The Kansas Board of Regents recently approved a new policy designed to restrict what employees are allowed to write on social media. The policy is the result of a tweet by journalism professor David Guth after the killing of 12 people at the Washington Naval Yard in Washington, D.C. Guth wrote, “The blood is on the hands of the #NRA. Next time, let it be YOUR sons and daughters.”
Obviously, Guth’s tweet is an ugly comment, but should such comments be prohibited in a free society? Apparently in Kansas the answer is yes. The response of the Kansas Board of Regents was to restrict freedom of speech in a policy affecting faculty members and staffers at the state’s six universities, 19 community colleges and six technical schools. These employees are now prohibited from writing/saying anything on social media that would incite violence, disclose confidential student information or release protected data, or run “contrary to the best interests of the university.”
The first three of these make sense. Americans have long recognized that some restriction of free speech is necessary in a civil society. However, the last is a dangerous step in the direction of authoritarian rule in which institutions governmental or otherwise attempt to control ideas of the public that leaders of the institution deem offensive. And in a wonderfully Orwellian twist of Newspeak, the Kansas Board of Regents chairman, Fred Logan, defended the new policy by, in essence, stating that it will strengthen academic freedom by limiting free speech.
Many countries have experimented with this model for controlling the public: Germany, Russia, Japan, China the list is long. The point is not to equate the Kansas regents to the authoritarian governments of the past or present, but merely to highlight the fact that when the leaders of institutions attempt to control the expression of unapproved ideas on behalf of the collective good of a specific community or organization, they inherently undermine free speech and, in the case of Kansas, academic freedom.
How is the potential author of a tweet or Facebook comment going to know whether his/her comment violates the regents’ definition of the best interests of the university? And who defines those interests? Are the staffers and faculty members of the colleges in Kansas not part of the process of defining the interests of their institutions?
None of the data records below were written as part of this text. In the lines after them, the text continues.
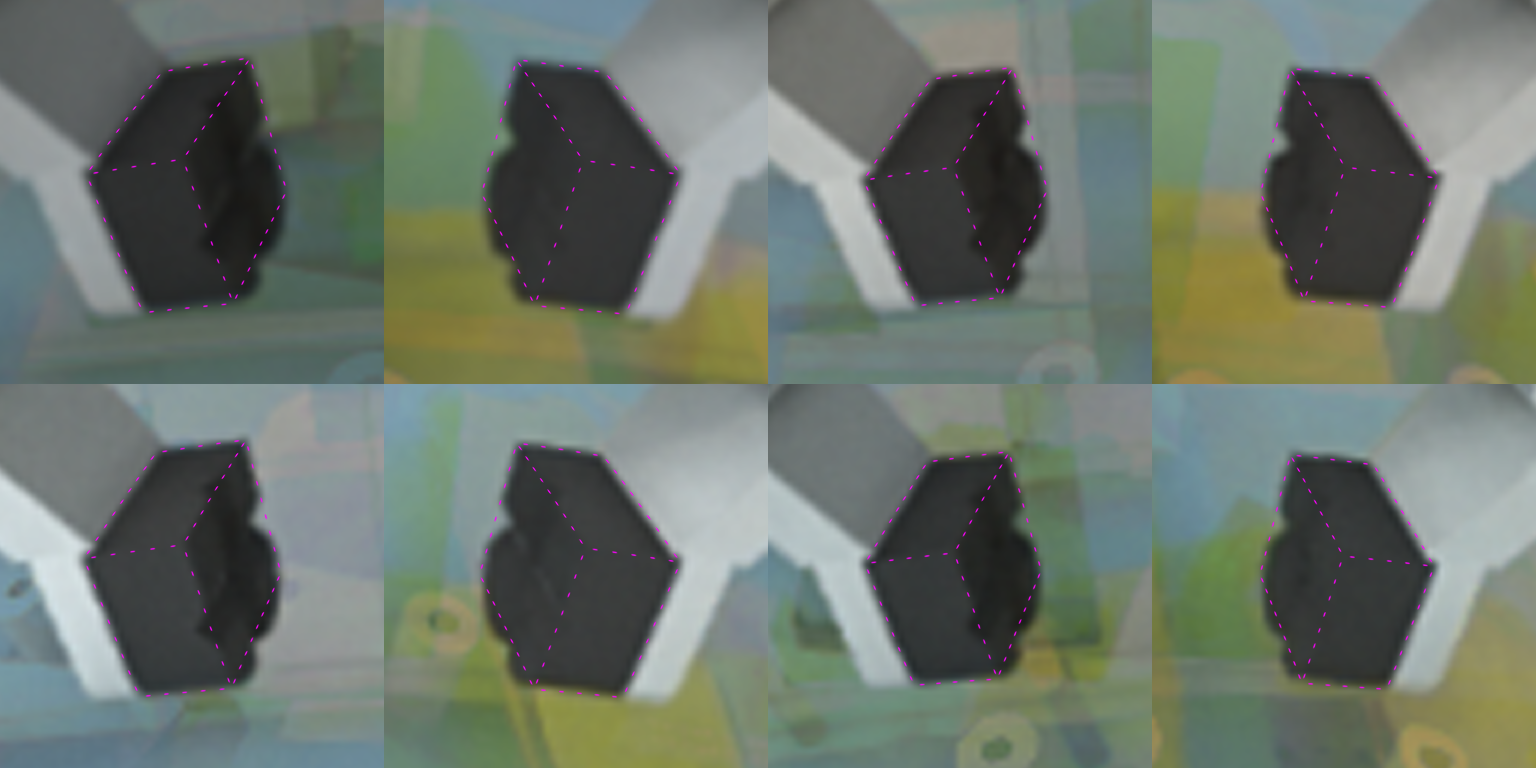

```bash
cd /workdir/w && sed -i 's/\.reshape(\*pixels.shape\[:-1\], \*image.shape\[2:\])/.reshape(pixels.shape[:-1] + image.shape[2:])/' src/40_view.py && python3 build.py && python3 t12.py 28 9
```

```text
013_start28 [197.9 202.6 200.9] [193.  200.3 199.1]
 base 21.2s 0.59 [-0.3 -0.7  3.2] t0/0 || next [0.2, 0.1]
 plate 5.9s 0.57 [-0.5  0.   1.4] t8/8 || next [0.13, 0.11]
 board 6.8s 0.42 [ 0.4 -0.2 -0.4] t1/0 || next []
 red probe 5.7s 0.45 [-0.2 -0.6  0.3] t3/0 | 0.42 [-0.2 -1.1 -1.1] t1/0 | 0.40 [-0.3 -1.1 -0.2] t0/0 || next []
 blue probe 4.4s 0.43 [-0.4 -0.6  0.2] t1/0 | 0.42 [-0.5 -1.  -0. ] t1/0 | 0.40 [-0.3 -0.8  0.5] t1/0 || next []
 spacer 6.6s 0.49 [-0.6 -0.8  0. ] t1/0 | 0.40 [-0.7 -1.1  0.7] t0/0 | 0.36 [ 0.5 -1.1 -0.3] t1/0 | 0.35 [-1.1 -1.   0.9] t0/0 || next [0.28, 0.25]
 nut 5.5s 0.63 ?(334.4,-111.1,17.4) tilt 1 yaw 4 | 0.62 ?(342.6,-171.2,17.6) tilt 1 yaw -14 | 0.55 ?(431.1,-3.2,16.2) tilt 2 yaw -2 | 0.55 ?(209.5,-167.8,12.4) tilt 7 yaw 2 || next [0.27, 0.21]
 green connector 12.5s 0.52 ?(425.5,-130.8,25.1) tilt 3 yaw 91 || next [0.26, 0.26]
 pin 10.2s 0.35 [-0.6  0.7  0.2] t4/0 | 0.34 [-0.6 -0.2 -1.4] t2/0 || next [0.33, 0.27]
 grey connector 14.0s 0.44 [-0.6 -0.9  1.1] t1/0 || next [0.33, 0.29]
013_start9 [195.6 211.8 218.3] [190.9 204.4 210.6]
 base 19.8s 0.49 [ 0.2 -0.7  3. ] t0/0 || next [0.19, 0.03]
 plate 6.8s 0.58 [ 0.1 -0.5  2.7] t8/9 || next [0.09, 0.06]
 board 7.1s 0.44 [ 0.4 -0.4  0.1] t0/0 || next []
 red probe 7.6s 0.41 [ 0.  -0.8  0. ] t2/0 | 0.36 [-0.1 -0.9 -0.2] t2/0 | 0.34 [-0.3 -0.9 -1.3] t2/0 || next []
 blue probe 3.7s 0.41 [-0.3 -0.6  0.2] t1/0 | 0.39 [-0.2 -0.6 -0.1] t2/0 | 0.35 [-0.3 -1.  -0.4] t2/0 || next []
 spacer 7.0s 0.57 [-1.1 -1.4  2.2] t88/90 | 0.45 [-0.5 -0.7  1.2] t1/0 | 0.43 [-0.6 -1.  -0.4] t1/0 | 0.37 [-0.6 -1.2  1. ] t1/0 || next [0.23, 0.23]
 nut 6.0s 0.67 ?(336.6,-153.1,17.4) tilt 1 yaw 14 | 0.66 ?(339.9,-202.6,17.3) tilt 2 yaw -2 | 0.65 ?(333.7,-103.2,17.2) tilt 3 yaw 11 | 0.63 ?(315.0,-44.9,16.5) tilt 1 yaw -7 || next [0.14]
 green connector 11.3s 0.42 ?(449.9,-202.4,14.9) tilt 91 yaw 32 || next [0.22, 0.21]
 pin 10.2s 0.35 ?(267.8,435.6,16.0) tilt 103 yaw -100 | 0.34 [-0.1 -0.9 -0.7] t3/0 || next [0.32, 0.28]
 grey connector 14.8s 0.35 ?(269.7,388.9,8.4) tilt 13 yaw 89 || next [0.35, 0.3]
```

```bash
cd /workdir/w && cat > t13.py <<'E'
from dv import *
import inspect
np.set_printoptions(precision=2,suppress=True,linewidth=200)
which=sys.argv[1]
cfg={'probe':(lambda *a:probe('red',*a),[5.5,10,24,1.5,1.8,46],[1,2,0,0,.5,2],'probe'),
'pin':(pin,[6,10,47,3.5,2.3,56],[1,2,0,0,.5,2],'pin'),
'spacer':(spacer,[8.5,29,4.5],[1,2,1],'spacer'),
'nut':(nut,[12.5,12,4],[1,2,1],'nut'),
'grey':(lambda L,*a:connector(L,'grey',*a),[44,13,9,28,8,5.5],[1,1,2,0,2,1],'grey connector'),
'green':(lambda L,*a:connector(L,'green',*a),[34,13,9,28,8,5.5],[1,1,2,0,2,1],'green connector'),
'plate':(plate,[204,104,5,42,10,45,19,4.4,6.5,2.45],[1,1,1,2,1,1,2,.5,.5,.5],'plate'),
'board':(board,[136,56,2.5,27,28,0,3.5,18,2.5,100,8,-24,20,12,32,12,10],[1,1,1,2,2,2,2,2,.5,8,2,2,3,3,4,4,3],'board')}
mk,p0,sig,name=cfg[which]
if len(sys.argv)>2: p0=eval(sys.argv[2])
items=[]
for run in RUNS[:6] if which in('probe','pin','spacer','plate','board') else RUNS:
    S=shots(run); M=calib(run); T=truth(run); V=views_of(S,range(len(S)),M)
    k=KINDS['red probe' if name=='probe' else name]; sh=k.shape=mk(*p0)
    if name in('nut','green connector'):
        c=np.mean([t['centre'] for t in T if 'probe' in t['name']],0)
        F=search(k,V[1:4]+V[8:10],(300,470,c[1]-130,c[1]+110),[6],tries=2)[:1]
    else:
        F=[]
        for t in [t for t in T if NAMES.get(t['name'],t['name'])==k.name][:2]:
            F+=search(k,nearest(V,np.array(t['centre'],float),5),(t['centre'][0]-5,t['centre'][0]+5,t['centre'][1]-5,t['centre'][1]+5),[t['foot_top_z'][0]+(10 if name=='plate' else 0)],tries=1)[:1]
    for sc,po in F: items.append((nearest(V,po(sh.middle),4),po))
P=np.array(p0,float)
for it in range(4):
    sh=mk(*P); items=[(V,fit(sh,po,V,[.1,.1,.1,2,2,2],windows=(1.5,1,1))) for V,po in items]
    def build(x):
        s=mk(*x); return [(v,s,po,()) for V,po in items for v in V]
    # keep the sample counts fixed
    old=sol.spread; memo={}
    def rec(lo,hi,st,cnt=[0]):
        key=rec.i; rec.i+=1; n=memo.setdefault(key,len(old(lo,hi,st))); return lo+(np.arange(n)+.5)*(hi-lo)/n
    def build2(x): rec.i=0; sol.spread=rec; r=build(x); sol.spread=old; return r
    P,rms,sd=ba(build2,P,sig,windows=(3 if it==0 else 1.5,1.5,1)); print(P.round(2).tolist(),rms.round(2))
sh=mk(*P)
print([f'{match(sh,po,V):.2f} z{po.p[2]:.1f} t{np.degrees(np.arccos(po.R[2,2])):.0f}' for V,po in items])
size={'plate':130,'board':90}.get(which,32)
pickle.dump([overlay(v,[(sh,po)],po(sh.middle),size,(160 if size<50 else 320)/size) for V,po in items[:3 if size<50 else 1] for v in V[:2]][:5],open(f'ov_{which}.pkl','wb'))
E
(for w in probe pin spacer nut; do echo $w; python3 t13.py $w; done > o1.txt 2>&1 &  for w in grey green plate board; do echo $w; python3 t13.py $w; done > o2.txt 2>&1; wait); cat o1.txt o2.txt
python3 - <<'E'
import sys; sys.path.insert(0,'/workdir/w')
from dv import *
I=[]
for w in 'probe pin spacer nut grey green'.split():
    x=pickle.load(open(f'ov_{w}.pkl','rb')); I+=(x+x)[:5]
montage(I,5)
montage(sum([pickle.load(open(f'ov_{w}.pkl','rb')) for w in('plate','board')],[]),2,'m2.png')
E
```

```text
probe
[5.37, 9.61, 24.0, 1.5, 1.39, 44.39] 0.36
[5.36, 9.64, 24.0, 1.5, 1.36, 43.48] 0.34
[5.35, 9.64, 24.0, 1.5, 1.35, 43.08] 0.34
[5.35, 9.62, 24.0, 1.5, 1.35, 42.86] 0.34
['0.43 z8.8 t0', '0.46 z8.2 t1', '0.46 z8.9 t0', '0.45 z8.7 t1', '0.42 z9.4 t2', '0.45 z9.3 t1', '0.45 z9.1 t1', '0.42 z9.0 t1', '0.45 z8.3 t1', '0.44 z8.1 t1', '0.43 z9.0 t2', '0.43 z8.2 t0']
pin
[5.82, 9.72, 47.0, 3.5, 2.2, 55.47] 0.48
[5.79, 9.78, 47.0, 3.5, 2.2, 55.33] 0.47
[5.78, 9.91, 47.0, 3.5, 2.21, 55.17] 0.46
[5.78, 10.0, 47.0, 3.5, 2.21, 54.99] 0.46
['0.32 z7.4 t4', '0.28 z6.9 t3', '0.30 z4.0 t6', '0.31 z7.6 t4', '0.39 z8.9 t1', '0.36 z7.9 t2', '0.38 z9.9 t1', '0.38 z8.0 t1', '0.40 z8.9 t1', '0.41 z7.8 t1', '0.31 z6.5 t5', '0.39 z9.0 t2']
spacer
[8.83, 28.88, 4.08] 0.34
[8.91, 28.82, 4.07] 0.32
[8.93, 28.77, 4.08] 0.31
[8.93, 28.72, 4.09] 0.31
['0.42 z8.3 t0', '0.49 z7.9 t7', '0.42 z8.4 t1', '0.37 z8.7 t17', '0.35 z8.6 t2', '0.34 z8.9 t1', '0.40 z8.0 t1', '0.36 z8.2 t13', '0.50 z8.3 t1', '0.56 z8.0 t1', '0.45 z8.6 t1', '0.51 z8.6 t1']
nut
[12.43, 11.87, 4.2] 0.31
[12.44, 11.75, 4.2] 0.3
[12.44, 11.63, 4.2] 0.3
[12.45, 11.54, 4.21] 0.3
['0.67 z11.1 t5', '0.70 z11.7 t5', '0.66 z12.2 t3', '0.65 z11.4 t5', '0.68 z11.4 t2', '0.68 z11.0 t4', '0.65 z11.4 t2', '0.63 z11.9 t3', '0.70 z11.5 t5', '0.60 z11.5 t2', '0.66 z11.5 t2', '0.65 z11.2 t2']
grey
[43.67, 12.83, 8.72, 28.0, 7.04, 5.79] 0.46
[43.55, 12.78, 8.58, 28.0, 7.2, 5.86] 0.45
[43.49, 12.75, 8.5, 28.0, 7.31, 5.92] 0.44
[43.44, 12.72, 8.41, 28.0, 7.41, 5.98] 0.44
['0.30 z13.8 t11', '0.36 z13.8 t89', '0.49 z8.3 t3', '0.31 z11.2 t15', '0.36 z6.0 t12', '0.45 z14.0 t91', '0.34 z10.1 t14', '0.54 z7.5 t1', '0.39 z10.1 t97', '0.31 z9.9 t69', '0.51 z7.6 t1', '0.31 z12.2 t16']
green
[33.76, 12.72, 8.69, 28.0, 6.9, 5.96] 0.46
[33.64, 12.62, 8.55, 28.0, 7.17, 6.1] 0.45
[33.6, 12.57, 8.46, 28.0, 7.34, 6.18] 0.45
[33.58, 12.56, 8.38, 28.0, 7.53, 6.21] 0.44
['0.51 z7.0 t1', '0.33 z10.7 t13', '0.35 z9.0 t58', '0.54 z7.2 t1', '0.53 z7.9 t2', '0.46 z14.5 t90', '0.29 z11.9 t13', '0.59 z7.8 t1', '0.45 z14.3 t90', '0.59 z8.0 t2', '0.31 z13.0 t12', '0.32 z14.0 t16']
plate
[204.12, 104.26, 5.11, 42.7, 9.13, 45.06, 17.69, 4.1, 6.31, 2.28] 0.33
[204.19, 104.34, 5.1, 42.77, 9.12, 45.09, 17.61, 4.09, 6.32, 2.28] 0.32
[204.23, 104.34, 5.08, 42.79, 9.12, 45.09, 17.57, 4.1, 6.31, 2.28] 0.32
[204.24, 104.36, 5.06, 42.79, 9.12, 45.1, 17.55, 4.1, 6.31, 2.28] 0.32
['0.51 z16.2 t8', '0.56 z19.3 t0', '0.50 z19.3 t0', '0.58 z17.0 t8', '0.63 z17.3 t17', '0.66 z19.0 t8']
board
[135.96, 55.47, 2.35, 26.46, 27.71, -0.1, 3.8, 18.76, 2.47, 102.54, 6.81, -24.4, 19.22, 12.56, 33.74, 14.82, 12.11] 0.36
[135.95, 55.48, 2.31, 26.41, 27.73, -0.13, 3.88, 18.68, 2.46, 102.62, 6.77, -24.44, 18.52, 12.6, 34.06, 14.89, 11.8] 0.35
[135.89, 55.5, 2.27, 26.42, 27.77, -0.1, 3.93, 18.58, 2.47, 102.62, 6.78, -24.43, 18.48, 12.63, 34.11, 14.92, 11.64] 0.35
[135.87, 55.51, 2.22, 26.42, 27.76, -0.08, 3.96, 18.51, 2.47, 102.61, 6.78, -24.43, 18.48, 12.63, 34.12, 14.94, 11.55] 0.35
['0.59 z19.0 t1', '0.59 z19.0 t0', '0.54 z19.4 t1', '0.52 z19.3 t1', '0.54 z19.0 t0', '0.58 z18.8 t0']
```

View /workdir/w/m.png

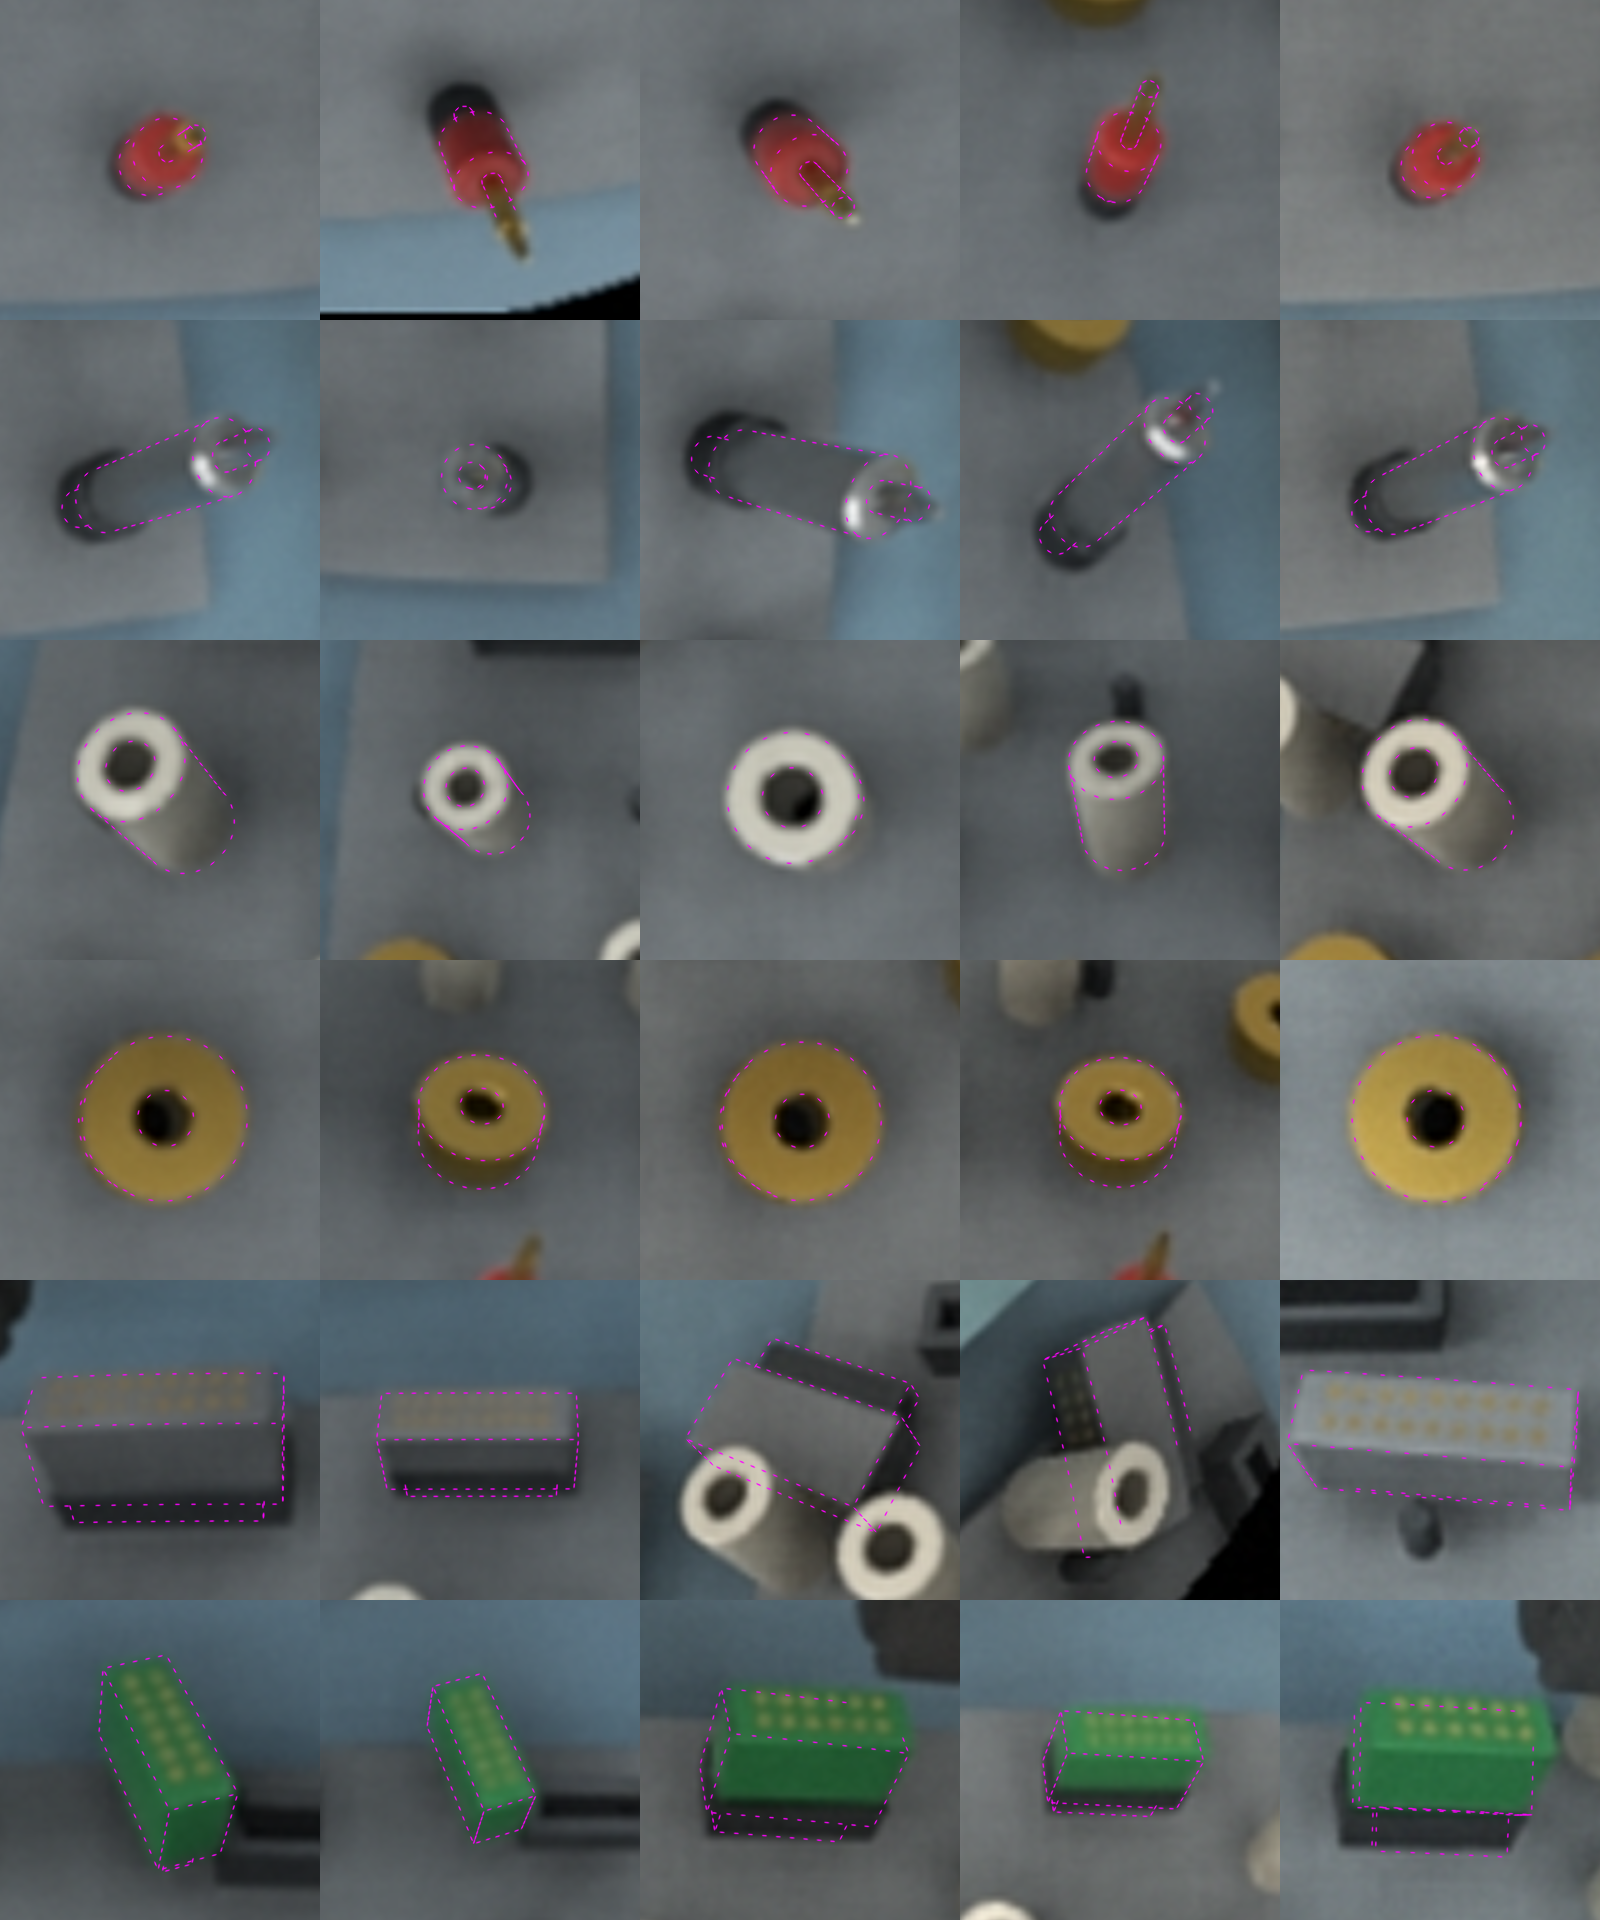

And don’t they do this through exercising the right to free speech and academic freedom?
In her biography of Voltaire, Evelyn Beatrice Hall attributed a very simple, but profound, idea to her subject: “I disapprove of what you say, but I will defend to the death your right to say it.” This mindset is the foundation of a free society. It is the basic ideal that our soldiers go off to defend and often die to protect. It is the most basic right in a free society, because it allows for the public to challenge their leaders and to prevent the rise of authoritarian rule.
Furthermore, this idea is also the foundation of an open and healthy academic community. The single most important job of administrators at any academic institution, regardless of the level, is to protect the right of everyone to express their opinions openly and to debate and discuss different ideas, even if at times those ideas may be offensive to many. The way to eliminate offensive ideas is not to suppress them, but to allow others to see the ugliness and come to an informed awareness of how and why those ideas offend.
To prohibit people from speaking freely, even if at times what they say is offensive, is contrary to the values expressed in the Constitution, which so many have fought for and died to protect over the course of American history.
When we react to policies such as the one in Kansas, we should think about the comment of author Salman Rushdie, who after publishing his book “The Satanic Verses” experienced the ordering of his execution for blasphemy against Islam. As Rushdie states: “What is freedom of expression? Without the freedom to offend, it ceases to exist.”
John W. Traphagan is a professor of religious studies at The University of Texas at Austin. John Harney is an assistant professor of history at Centre College in Kentucky.